A New Year Full of Blogging?

Well, it seems it's finally that time of year again! Time for the new semester to begin, mere hours away, for I am, as close followers of this blog may recall, one of those of the teacherly persuasion. And, thus, the new semester dawns once more.


Sure, I had the usual holiday/slash/winter break but
 it is never enough to recover from a fall semester which, as usual,is filled with mountains of papers to grade and lessons to prepare and conduct. All part of the plan, of course. I have accepted that plan. After all, teaching writing is the second best thing I know how to do. Writing itself would be the first best thing, by my humble estimation. However, even those marks may seem pale compared to many other writers' marks which I have encountered in my life. Nevertheless....

I like to begin a blog year with a reintroduction. To those who know everything already, I beg your indulgence. 

This blog has no real rhyme or reason to it; it is more often than not the musings which come into my head and go out through my fingertips willy-nilly. On occasion, I endeavor to offer some writing advice, some technique examples, discussions of grammar issues, or similar authorical esoterica. At other times, I will update blog followers on my latest writing efforts or publishing achievements. I may wax poetic on the woes of me whenever the mood strikes me. Sometimes I may have a guest blogger or share someone else's news or book. I may, if you are the lucky few, also bore you will my various travel adventures.

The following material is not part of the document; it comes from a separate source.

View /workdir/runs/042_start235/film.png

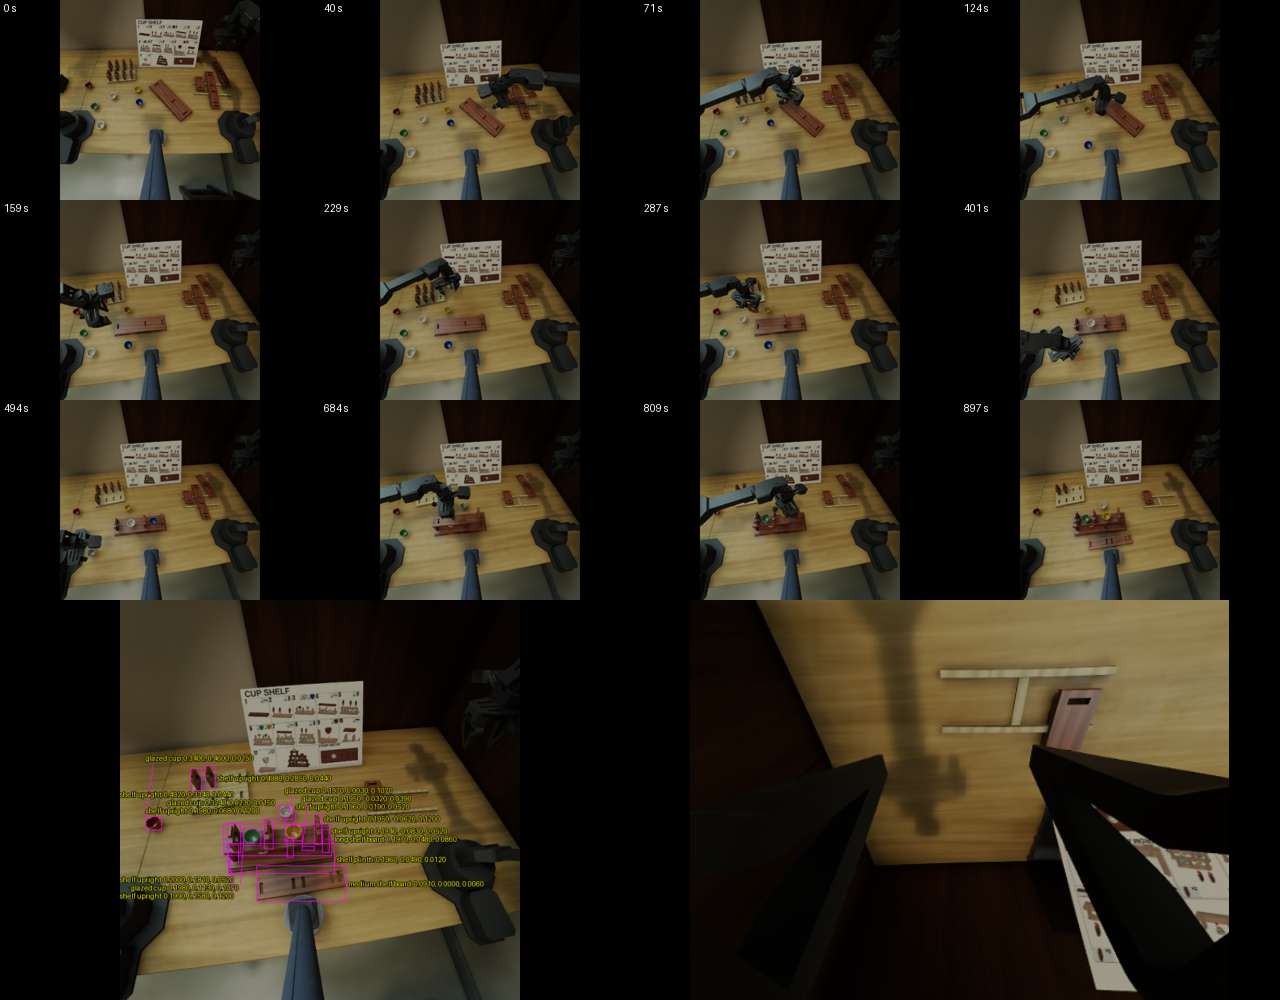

First, you will note the name of this blog. What could it possibly mean? The DeConstruction of the Sekuatean Empire? When I first hammered this blog from hell's own fire and brimstone, I had in mind a place to post the "back material" for THE DREAM LAND Trilogy. Because the trilogy is set partly on another world, the chief political entity of that world, known as the Sekuatean Empire, becomes a focal point. Hence, the title of this blog would make sense: taking apart the history, geography, culture and customs of the place where much of the action of the story occurs. However, as time has progressed, other books have come to the forefront which have nothing to do with Sekuate or its hard-working rebels.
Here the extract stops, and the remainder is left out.